Beth mi fissava con malcelato disprezzo. Lei che non riusciva a tenere in mano un libro per più di dieci minuti non riusciva proprio a comprendere come ci si potesse appassionare alla lettura. –Sono solo cose mai successe- mi pungolava.

-Non è vero, sono cose che continuano a succedere, ogni volta che vengono lette e immaginate, hanno l'immortalità in loro-

Beth sospirava. –Sei folle, lo sanno tutti che sei folle- e se ne andava, diretta alla sua vita fatta di cose vere. Una vita, a parer mio, incredibilmente noiosa.
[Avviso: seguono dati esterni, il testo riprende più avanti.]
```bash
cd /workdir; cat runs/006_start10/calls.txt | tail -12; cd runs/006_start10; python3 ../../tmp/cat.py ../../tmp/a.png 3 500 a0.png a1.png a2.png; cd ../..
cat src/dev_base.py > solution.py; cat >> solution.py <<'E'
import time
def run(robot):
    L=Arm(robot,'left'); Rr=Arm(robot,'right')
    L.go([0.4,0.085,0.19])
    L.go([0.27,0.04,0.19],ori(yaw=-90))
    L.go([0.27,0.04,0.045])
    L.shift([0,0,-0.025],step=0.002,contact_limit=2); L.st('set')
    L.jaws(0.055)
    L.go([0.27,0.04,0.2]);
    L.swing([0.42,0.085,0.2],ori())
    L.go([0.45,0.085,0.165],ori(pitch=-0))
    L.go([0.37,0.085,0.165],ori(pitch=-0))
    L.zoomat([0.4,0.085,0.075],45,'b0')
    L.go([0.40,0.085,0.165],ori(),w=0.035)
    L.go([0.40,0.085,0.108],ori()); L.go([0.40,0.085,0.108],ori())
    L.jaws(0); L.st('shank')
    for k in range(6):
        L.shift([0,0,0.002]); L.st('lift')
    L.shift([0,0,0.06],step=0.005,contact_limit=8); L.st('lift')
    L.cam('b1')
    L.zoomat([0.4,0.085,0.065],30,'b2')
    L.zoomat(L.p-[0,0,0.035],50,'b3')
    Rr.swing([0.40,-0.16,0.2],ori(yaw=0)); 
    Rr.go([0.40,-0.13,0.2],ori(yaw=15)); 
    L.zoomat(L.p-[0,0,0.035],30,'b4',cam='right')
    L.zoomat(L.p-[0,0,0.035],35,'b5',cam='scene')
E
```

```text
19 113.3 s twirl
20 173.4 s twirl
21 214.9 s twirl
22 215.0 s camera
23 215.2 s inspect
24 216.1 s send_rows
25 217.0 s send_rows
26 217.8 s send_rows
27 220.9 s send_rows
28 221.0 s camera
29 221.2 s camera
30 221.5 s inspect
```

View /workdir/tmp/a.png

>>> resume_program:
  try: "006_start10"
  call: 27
Ogni tanto Beth mi paragonava addirittura alla zia Vittoria. -Diventerai come lei-

Io rabbrividivo di terrore a quelle parole. Mi sembrava che fossero quasi un oscuro presagio.

In quei giorni solitari feci amicizia con una bambina. Katlyn era la figlia del giardiniere della casa, magra e taciturna, con un enorme fiocco tra i capelli. La si poteva vedere in giro sempre con un libro tra le mani. I capelli le ricadevano sul viso quasi come un velo. Era solitaria almeno quanto me e anche lei aveva bisogno di un'amica. Insomma, eravamo due isolate in un mondo in cui tutti sembravano essere felici. Fui io ad avvicinarmi a lei, vincendo la mia timidezza. La realtà era che la vedevo tutti i giorni dalla finestra della mia stanza e qualcosa in lei m'incuriosiva. Katlyn passava il tempo a leggere e sembrava che non le importasse proprio nulla del resto del mondo. Avrei voluto essere anch'io così indifferente. Un giorno d'estate decisi che era giunta l'ora di conoscerla, quindi scesi le scale e finsi di passeggiare avanti e indietro nel giardino. Lei era seduta su un muretto, quasi accoccolata, il libro, come sempre, tra le mani. Lo stava sfogliando.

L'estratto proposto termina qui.